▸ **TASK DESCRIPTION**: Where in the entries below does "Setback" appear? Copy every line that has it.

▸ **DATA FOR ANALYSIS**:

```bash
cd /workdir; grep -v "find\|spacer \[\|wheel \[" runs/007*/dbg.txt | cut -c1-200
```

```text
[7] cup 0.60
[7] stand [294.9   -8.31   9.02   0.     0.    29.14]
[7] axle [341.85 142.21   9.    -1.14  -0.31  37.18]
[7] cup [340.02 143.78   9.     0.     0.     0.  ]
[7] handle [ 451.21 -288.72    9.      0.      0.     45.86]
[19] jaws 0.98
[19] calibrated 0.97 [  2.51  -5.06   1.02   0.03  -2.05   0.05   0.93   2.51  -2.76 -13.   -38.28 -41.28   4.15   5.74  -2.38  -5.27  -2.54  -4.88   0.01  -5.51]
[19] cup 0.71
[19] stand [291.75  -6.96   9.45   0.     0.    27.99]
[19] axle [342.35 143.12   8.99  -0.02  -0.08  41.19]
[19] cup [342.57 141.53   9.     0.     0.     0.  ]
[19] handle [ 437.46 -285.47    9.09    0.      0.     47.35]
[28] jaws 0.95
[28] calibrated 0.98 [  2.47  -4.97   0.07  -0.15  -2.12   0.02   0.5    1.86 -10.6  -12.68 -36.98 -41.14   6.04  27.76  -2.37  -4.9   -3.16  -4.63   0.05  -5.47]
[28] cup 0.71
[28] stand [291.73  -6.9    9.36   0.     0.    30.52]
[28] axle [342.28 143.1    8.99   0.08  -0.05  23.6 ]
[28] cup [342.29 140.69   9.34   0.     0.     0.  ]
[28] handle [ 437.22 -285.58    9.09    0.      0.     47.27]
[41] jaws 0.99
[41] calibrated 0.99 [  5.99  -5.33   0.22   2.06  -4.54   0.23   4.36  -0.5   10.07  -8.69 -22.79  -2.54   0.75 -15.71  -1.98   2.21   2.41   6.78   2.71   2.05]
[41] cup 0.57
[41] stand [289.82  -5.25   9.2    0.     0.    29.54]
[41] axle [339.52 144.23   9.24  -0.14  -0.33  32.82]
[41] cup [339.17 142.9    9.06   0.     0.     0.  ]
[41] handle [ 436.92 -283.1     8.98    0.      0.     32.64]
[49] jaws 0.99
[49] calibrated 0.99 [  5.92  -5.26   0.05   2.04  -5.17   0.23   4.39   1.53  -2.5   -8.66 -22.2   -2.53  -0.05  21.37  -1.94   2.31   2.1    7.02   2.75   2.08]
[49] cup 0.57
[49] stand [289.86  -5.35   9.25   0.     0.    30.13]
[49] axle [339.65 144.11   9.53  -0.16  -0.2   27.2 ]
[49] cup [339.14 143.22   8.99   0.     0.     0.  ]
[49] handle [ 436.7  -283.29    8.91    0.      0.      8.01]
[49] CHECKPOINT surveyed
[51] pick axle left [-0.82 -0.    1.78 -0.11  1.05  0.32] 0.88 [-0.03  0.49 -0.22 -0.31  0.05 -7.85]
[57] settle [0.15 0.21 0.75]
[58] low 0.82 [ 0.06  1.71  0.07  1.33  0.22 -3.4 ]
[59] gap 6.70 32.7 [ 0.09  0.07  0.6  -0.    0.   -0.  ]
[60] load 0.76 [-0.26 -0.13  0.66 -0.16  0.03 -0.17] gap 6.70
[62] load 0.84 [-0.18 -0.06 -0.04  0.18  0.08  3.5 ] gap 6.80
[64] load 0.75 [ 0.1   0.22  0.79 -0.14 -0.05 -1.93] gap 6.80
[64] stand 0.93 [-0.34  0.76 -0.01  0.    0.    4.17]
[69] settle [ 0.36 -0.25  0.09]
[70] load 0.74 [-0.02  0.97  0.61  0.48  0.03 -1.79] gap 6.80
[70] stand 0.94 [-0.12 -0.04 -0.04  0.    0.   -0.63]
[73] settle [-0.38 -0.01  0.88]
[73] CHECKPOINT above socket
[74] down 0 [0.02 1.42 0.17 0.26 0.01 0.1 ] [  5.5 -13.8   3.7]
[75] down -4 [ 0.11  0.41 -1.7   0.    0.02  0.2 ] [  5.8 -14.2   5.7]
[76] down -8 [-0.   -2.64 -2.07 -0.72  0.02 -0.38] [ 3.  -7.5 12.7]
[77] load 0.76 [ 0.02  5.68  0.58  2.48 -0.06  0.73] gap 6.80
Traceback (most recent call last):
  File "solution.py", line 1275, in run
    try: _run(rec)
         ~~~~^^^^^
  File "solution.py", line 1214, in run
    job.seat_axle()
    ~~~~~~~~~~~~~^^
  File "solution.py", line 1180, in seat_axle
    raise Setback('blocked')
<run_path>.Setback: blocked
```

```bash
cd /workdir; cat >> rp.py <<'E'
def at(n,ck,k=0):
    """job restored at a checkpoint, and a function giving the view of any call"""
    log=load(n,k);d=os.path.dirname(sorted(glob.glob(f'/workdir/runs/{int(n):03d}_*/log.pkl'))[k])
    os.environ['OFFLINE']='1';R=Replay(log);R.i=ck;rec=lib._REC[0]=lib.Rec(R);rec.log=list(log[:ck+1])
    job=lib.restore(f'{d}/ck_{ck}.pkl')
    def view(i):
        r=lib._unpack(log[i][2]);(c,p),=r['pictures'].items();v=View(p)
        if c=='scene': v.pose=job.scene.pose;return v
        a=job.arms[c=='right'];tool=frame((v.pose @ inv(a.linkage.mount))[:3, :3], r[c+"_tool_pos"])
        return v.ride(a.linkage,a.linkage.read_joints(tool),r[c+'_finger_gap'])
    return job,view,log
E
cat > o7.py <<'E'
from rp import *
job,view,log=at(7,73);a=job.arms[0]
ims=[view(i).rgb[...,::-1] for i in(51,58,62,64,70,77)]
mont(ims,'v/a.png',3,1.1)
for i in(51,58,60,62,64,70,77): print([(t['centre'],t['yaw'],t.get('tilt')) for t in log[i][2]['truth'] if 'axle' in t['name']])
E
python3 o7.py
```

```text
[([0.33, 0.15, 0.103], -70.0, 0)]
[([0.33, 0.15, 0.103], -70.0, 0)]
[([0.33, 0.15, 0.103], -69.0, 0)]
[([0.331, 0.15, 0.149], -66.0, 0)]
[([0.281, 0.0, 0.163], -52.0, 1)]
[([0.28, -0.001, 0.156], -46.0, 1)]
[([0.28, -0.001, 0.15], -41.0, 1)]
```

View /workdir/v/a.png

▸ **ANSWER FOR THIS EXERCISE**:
    raise Setback('blocked')
<run_path>.Setback: blocked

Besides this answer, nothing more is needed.